Saturday, August 1, 2020

Happy New Year! Happy 5502 MHs

A newly developed dating system helps put to put historical events into better context to each other. It's the first, as far as I can tell, fully unified year numbering system, and dates back to when the Sumerians, already nearly a thousand years old by the time, modified their bookkeeping system into a functioning language, the first such instance of human civilization doing so.

It was also at this time that arithmetic was developed. Both writing and math developed as a means to help keep track of the resources needed to keep cities of 80k+ alive and thriving.

Using this as the proverbial year 1 puts us in the year 5502 right now. Today actually marks 1/1/5502. This may help with calculating your birthday, as 8/1/2020 is a starting point, if you were born in a month before August, your birth year will be calculated differently than if after.
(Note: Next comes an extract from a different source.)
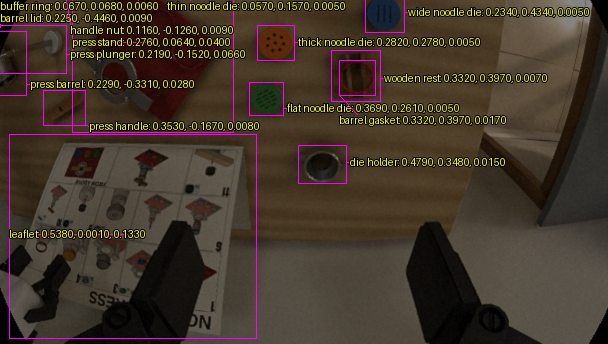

So, when math meets writing, and they're both being developed at the same time, it seems like a reasonable time to start the clock ticking on "recorded" history. The natural metaphor for math/writing would be a calendar, and being set that far back puts everything into a specific perspective.

This is where the name comes from: MHs stands for "Modern Homo sapiens."

Not modern as in anatomically modern, but modern as in "we're now recording abstract thought in two separate ways---through a writing system and through math."

Look at these interesting years in MHs notation:
  • Year 1: Writing and math developed and harnessed
  • Year 1382: the Epic of Gilgamesh is written in Akkadian
  • 2302: the Bronze Age Collapse
  • 2729: Founding of Rome
  • 2919: Siddhartha born
  • 3261: Unification of the Warring States in China; founding of Qin Dynasty
  • 3438: Caesar assassinated
  • 4643: Genghis Khan born
  • 4697: Magna Karta signed
  • 4935: Fall of Constantinople and the Eastern Roman Empire
  • 5257: 4th of July, "1776"
  • 5450: Humans land on Moon for first time
  • 5490: Obama elected president
Is it me, or does it seem astounding how much we've been able to accomplish is what amounts to a geologic blip, 5500 years?